MGMAT instructors - please advise if Rule (1) holds good - for all "it", "they", "this" etc referent - cases
Rule 1:
When "it", "this" etc occurs in two different clauses (sentences) separated by a comma, then "it", "this", "they" refer to the SUBJECT of the preceding sentence/clause. (like example below)
As you see - example:0 below seems to follow Rule 1.
example:0
Because the new maritime code provides that even tiny islets can be the basis for claims to the fisheries and oil fields of large sea areas, it has already stimulated international disputes over uninhabited islands.
[["New Maritime Code" Subject of the first sentence - is Antecedent of "it". ]]
Anomaly below -
Please advise why these two sentences (example 1& 2) don't follow the above Rule 1.

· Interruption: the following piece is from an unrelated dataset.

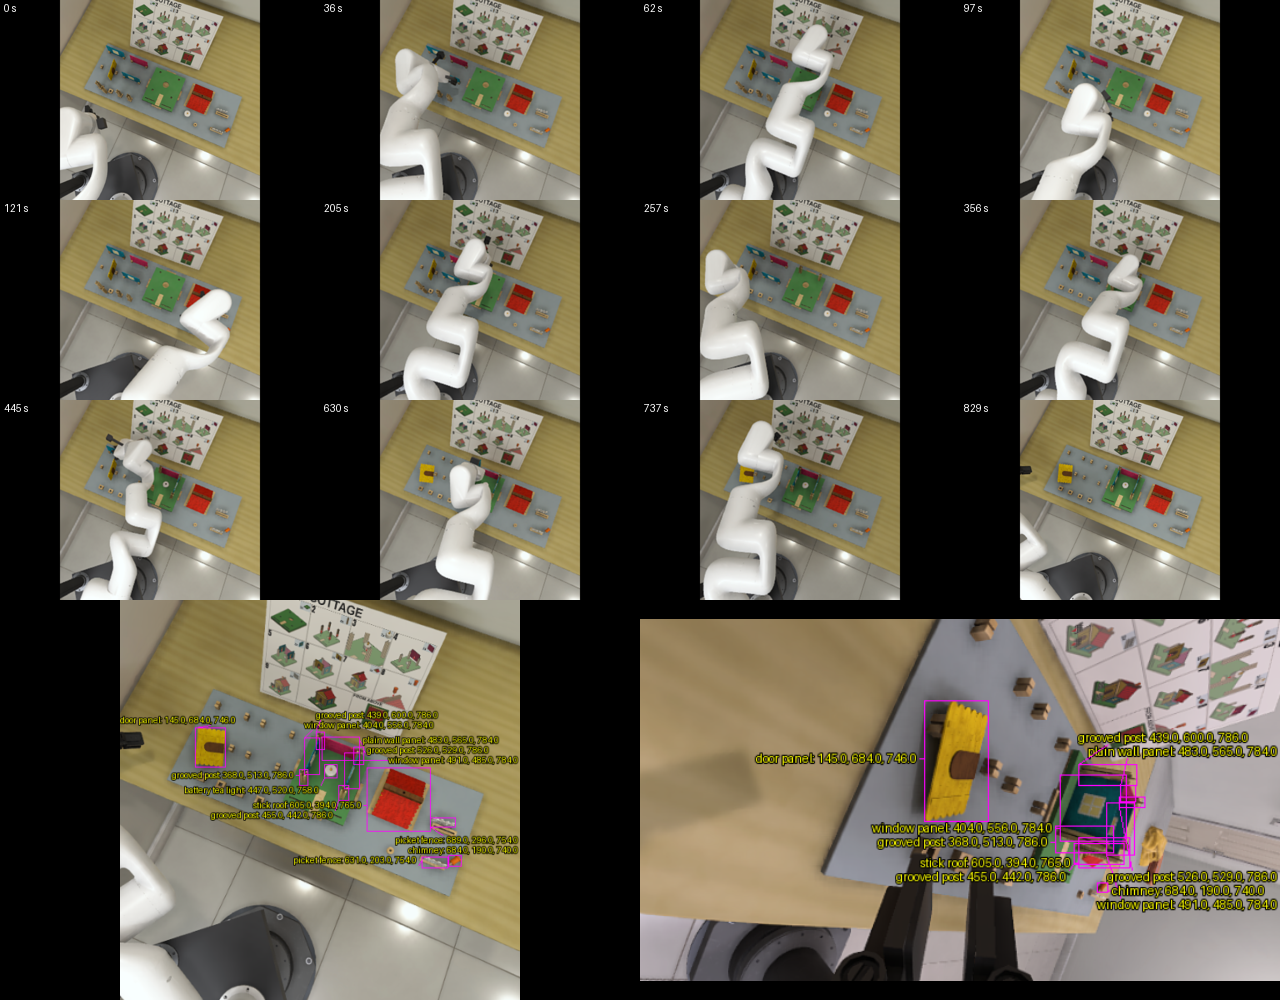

[editor: the simplest, and best, explanation is "because Rule 1 isn't a real rule".
see below.
--ron]
example:1
Before scientists learned how to synthesize the growth hormone, it had to be painstakingly removed in small amounts from the pituitary glands of human cadavers.
example:2
During the same period in which the Maya were developing a hieroglyphic system of writing, the Aztec people (plural) also developed a written language (singular), but it (singular)was not as highly sophisticated as that of the Maya and was more pictographic in nature.
Ron wrote:
"The Aztec people" is plural, and so cannot be the antecedent of the singular pronoun "it".
Reasons:
1, "people" is plural by default. there are certain very specific instances in which "people" is singular, but those are exceptional.
2, "the Maya", appearing earlier in the sentence, is also plural, and the two concepts are parallel.
That leaves "a written language" as the unique antecedent.